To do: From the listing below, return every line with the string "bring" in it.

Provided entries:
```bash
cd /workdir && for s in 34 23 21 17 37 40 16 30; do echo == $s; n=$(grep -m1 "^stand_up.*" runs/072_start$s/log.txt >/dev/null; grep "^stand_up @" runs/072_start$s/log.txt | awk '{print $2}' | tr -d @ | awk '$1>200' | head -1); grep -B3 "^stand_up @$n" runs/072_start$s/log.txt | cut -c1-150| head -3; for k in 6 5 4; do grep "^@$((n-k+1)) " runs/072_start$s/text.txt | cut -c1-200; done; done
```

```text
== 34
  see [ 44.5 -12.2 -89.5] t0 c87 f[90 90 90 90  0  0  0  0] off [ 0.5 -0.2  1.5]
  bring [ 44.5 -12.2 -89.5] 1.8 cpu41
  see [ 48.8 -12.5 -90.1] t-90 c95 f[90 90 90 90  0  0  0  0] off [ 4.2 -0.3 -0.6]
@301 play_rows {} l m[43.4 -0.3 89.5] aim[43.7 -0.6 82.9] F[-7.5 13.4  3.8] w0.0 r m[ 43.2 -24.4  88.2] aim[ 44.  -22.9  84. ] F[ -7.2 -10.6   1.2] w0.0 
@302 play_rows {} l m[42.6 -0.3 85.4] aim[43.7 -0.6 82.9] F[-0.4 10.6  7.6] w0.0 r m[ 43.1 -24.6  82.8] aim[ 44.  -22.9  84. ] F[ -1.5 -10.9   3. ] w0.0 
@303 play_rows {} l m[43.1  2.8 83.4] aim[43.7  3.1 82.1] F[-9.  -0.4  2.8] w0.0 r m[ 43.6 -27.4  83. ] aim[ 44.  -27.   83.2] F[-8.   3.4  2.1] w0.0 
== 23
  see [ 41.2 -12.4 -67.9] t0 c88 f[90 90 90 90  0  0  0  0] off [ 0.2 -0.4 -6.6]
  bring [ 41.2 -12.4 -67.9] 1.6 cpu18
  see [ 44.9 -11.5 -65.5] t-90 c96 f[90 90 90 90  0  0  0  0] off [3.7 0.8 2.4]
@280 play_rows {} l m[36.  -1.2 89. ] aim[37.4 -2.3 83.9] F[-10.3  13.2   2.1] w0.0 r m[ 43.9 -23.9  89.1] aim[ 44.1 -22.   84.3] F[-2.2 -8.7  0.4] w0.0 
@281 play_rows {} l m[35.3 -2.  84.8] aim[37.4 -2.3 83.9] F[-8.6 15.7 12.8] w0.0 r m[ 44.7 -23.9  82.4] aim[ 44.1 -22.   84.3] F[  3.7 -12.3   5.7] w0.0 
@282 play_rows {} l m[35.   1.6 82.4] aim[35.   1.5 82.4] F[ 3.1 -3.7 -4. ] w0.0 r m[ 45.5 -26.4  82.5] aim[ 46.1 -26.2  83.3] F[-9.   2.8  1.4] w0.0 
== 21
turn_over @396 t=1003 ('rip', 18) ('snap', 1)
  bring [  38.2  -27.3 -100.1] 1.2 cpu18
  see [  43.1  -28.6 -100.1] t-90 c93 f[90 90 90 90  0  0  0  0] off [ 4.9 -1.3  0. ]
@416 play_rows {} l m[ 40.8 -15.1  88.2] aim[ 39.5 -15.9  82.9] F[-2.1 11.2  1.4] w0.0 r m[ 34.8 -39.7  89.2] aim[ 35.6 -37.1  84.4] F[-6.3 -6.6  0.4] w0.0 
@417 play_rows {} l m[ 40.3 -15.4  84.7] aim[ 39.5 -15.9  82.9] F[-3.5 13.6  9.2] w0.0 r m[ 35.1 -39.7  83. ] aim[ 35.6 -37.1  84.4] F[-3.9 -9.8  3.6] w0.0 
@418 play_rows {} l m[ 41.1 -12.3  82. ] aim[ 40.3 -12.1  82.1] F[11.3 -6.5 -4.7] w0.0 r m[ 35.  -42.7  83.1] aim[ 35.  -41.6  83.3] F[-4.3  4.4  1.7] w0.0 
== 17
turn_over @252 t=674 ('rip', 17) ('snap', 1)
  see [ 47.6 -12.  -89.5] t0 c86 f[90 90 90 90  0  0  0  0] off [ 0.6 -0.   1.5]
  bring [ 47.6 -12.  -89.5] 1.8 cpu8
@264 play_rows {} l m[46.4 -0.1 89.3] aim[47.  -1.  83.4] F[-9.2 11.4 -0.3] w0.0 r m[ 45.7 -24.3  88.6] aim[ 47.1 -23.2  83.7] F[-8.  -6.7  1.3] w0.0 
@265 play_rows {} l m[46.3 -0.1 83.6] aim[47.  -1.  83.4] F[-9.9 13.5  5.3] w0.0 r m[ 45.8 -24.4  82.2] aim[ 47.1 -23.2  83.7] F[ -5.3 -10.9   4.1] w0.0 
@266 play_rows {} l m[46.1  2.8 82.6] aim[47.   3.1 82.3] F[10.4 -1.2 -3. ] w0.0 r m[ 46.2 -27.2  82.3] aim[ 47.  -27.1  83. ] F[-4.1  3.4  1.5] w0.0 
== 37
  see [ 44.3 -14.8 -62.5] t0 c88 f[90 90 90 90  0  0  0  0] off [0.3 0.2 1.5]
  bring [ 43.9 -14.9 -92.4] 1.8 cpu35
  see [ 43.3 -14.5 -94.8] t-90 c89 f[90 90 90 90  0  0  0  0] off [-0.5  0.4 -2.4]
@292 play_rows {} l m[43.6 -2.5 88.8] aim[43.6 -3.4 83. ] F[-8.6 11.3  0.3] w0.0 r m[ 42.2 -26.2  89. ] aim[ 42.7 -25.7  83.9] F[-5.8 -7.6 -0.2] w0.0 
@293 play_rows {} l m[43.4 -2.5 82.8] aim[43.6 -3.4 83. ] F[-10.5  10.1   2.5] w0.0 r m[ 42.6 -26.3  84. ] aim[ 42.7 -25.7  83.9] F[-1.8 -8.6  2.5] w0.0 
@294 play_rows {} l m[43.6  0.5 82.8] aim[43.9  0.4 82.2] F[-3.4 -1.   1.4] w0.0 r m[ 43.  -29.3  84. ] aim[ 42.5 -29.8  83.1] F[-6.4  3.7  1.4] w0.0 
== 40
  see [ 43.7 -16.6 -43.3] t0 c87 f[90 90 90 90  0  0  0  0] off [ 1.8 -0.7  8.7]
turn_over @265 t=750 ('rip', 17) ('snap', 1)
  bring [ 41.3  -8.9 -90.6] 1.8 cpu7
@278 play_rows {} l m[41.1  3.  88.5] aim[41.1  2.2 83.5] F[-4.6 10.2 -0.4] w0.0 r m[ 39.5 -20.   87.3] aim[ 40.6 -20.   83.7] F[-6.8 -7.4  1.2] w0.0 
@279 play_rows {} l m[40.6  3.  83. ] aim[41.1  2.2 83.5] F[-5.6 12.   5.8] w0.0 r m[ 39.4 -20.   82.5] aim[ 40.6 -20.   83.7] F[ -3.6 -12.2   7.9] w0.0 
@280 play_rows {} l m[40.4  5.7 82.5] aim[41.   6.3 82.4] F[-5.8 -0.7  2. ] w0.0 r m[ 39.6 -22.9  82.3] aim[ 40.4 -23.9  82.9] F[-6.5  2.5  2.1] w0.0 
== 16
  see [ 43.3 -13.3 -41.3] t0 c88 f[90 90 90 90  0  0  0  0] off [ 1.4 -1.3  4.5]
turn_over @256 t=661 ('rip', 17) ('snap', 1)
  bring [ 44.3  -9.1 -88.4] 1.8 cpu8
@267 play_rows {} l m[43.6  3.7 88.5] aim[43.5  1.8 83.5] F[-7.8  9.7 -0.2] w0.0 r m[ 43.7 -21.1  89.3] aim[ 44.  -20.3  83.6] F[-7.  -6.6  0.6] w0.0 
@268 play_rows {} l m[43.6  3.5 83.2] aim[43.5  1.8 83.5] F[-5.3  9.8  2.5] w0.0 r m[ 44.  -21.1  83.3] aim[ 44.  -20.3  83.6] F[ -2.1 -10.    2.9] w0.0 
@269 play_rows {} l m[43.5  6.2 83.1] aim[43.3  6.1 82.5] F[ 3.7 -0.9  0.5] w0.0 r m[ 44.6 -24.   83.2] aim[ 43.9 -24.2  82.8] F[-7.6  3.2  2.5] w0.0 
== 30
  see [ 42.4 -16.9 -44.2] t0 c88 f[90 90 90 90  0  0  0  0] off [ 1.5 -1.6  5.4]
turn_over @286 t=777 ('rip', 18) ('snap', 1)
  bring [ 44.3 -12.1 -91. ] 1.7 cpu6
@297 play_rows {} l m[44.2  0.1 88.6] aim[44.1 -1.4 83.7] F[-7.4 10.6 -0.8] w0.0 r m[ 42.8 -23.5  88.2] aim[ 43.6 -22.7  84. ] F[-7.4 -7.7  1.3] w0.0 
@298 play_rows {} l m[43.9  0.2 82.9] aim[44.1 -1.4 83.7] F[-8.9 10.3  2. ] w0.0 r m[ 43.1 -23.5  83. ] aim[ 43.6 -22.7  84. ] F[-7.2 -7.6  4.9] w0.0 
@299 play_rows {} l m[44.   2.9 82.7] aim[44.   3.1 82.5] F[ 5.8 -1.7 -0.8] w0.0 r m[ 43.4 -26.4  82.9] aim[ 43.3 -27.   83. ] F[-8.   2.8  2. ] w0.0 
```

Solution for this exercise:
  bring [ 44.5 -12.2 -89.5] 1.8 cpu41
  bring [ 41.2 -12.4 -67.9] 1.6 cpu18
  bring [  38.2  -27.3 -100.1] 1.2 cpu18
  bring [ 47.6 -12.  -89.5] 1.8 cpu8
  bring [ 43.9 -14.9 -92.4] 1.8 cpu35
  bring [ 41.3  -8.9 -90.6] 1.8 cpu7
  bring [ 44.3  -9.1 -88.4] 1.8 cpu8
  bring [ 44.3 -12.1 -91. ] 1.7 cpu6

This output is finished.